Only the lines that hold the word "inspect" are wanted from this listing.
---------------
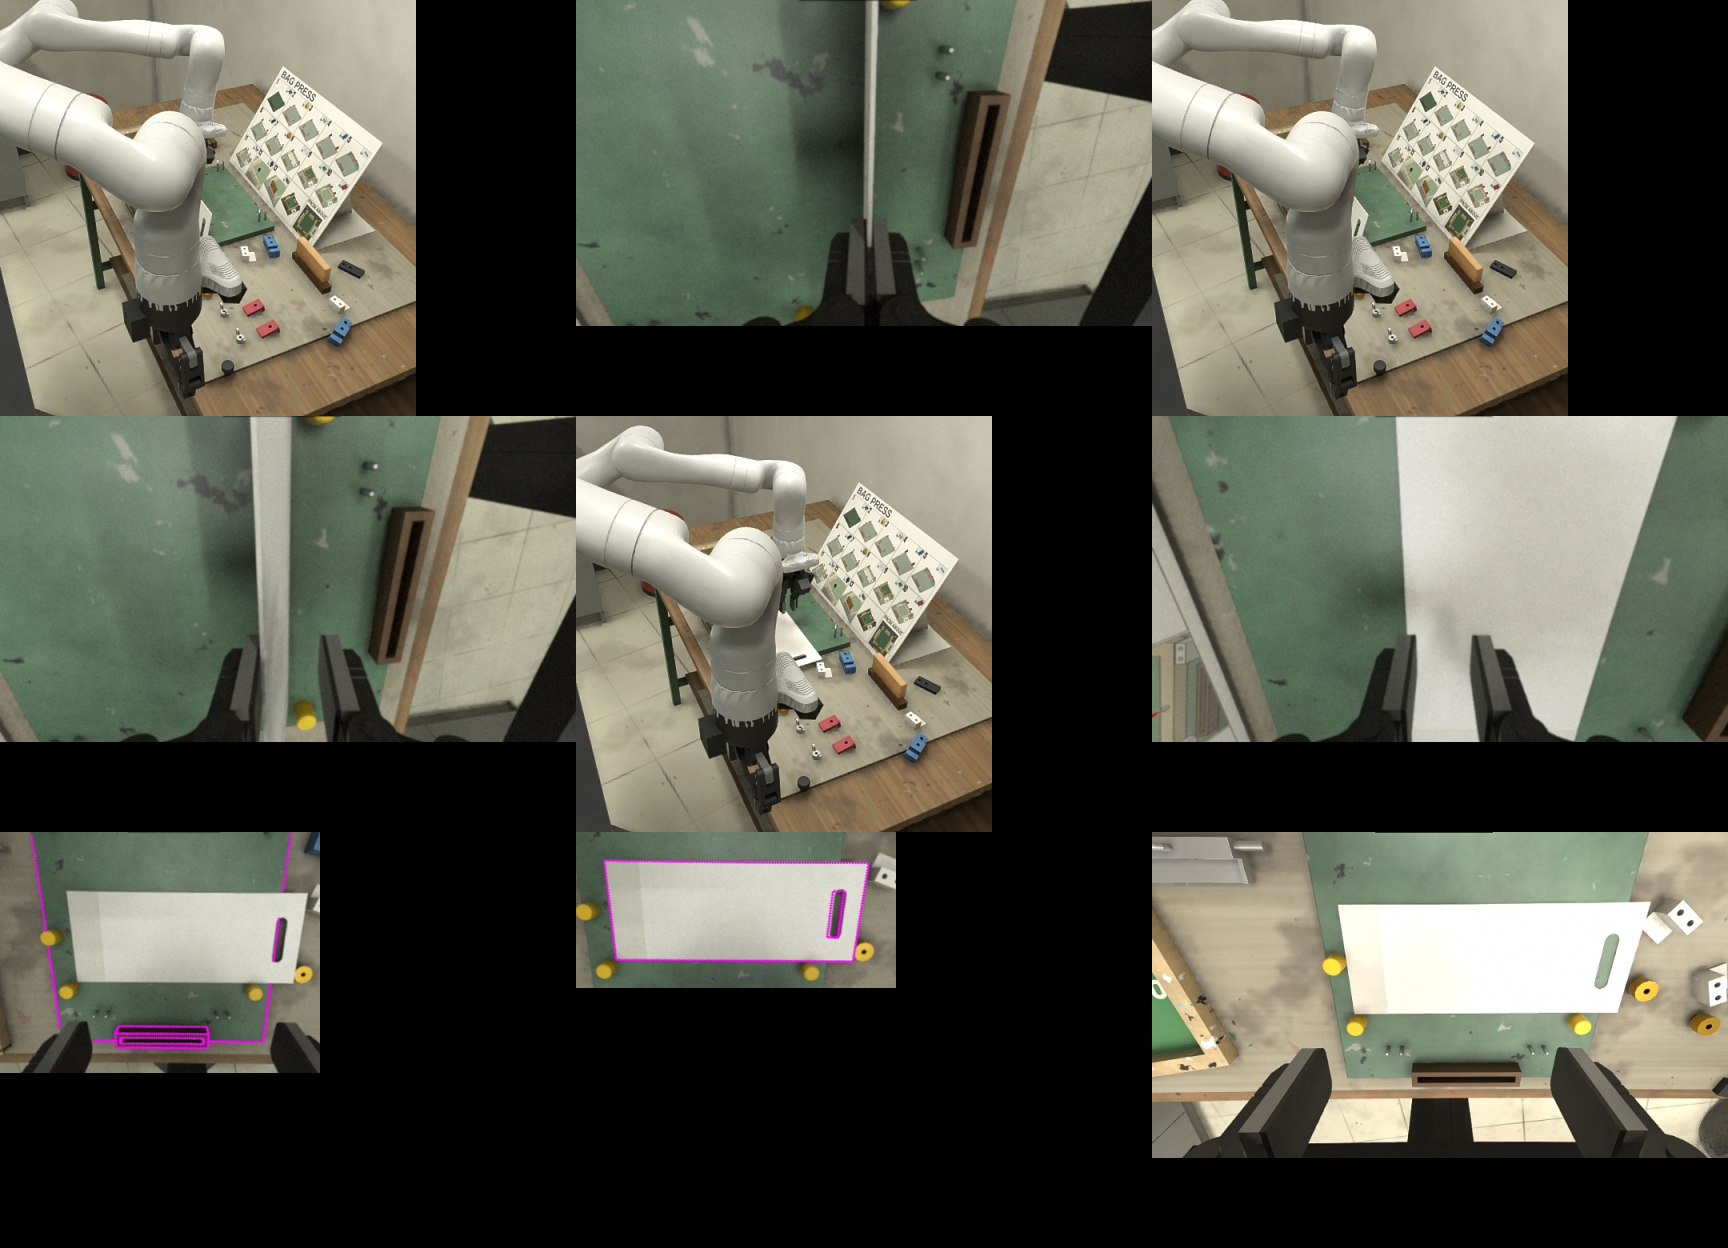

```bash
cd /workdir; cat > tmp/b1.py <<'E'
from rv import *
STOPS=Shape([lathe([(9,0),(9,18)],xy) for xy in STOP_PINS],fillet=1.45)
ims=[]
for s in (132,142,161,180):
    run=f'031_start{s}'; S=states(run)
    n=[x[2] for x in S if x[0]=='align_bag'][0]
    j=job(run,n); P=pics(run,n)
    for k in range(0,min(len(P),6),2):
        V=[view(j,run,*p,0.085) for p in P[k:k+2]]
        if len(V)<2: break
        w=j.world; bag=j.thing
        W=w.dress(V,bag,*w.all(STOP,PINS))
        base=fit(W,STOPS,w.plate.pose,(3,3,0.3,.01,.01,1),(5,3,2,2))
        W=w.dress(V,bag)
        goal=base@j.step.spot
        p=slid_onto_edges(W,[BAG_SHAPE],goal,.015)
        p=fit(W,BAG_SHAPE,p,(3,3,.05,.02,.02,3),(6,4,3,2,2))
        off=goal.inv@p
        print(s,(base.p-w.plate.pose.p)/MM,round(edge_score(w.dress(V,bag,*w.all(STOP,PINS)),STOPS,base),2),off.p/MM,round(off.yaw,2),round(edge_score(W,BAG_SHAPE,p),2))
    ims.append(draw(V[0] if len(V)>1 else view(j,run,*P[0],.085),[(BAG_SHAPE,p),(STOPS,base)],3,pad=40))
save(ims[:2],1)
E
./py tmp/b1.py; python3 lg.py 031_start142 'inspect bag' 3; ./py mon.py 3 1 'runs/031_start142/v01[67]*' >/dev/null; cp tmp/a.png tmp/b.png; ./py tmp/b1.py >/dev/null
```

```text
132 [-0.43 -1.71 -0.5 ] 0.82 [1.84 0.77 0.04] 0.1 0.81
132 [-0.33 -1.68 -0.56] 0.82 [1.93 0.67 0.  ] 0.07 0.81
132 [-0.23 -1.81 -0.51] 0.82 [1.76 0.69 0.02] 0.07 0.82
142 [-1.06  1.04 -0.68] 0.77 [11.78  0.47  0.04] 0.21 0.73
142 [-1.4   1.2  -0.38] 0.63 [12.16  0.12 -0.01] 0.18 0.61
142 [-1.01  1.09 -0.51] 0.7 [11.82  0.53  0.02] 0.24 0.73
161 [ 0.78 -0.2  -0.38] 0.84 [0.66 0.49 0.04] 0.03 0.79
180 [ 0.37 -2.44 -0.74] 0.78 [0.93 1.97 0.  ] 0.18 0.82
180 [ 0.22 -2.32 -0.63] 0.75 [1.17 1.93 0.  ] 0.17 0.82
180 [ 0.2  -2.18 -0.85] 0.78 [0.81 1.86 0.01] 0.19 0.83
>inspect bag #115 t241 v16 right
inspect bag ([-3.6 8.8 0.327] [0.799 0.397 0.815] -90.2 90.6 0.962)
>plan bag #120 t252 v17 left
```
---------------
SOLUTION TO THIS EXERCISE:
./py tmp/b1.py; python3 lg.py 031_start142 'inspect bag' 3; ./py mon.py 3 1 'runs/031_start142/v01[67]*' >/dev/null; cp tmp/a.png tmp/b.png; ./py tmp/b1.py >/dev/null
>inspect bag #115 t241 v16 right
inspect bag ([-3.6 8.8 0.327] [0.799 0.397 0.815] -90.2 90.6 0.962)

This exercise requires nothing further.